Puis, en février, la guerre russe en Ukraine n’en finit pas de durer, les deux pays en sont à s’accuser mutuellement de tirer des missiles sur la plus grande centrale nucléaire d’Europe ??! tandis que les E-U, l’OTAN et l’UE sont devenus des co-belligérants d’un conflit qui se mondialise et laisse craindre des développements dans un contexte mondial des plus instables. Comme l’était celui de l’avant 2è guerre mondiale. L’ONU craint une catastrophe.
Une guerre ici, entre deux impérialismes qui avait commencé en 2014 en Ukraine par des manifestations pro-européennes condamnant le pouvoir ukrainien d’alors de vouloir s’associer avec la Russie et non avec l’UE. Puis changement de président en Ukraine, la Crimée, majoritairement pro-russe, fit sécession, la Russie n’intervint pas directement. Après référendum le 16 mars 2014 la République de Crimée déclara son indépendance et fit partie de la Russie. L’Ukraine et ses alliés occidentaux ne l’acceptèrent pas. Une guerre diplomatique s’ensuivit, c’est long la diplomatie.
La guerre des communiqués fait rage, chacun s’auto-félicite, ce qui ne permet pas d’approfondir les rapports complexes qui ont abouti à cette invasion par la Russie de Poutine en février 2022. Ils n’en sont pas une justification. Par ailleurs, Poutine voit des bases de l’OTAN s’installer aux frontières russes, contrairement aux accords signés du temps de l’URSS. Il n’y a pas plus “d’Occident protecteur” que de “Russie justicière”. Ce sont des intérêts géopolitiques de domination qui animent les deux camps.
Ce sont les peuples qui trinquent.
Les pénuries qui s’ensuivent renchérissent les prix des céréales, des énergies et autres produits de base qui vont réduire encore plus le pouvoir d’achat de millions de familles dans de nombreux pays en et hors de l’Europe. De leur côté, les marchands d’armes comme les laboratoires privés font des surprofits extraordinaires que nos gouvernements libéraux refusent de taxer ! Pour une minorité tout va bien !
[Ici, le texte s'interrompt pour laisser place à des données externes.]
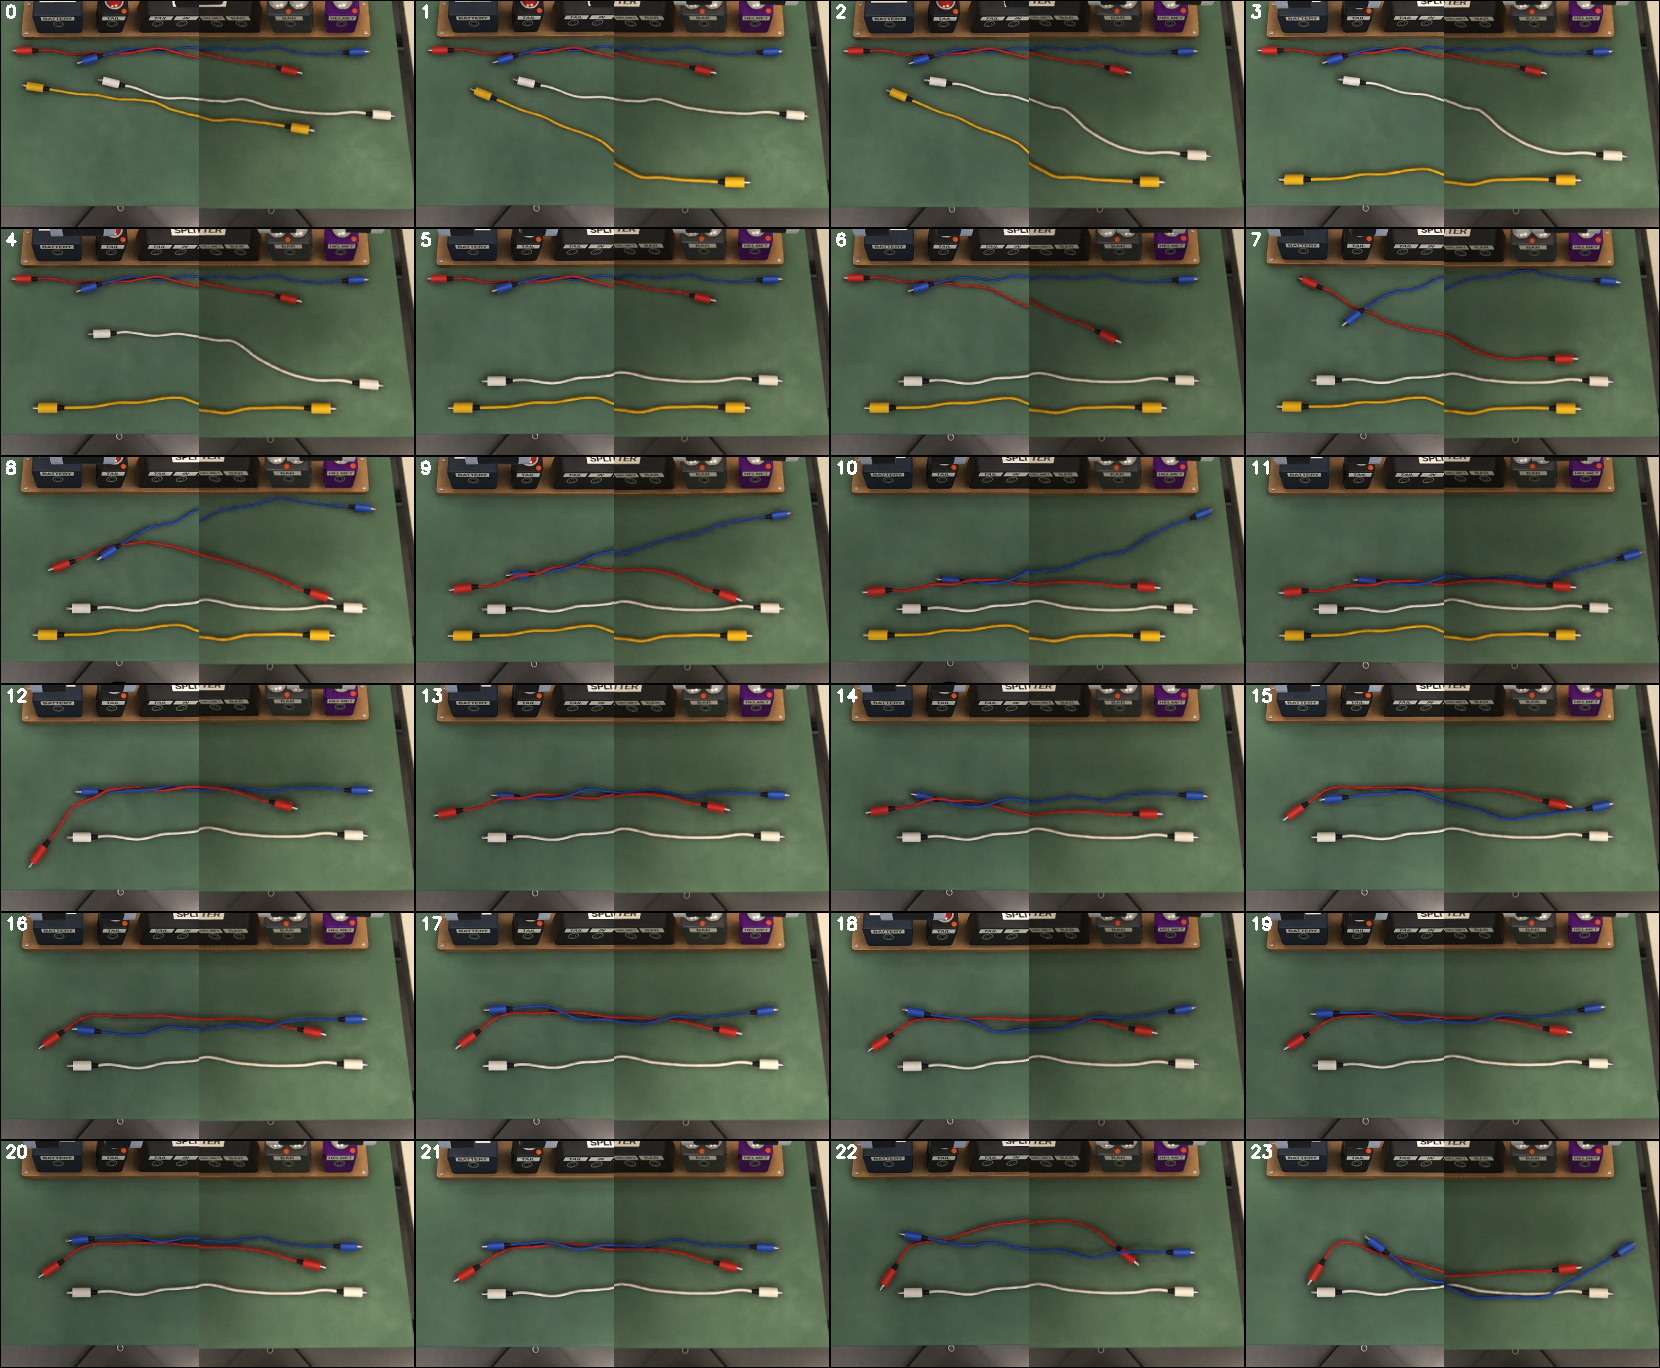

Les libéraux s’efforcent de justifier leurs plans d’austérité qu’ils mettent au seul compte de la guerre en Ukraine pour en masquer la véritable cause : l’ampleur de la crise économique de leur système fondé sur la recherche du profit maximum pour les grands investisseurs privés dont ils baissent les charges et les impôts.
C’est que le marché mondial en partie leur échappe, ils doivent le partager désormais avec la Chine et de grands pays émergents très dynamiques. D’où leurs provocations permanentes pour la discréditer d’autant qu’elle se trouve dans un ensemble économique puissant et représentatif, les BRICS (Brésil, Russie, Inde, Chine et Afrique du Sud) qui font de l’ombre aux G7, G20, OCDE, FMI, OMC, FED etc…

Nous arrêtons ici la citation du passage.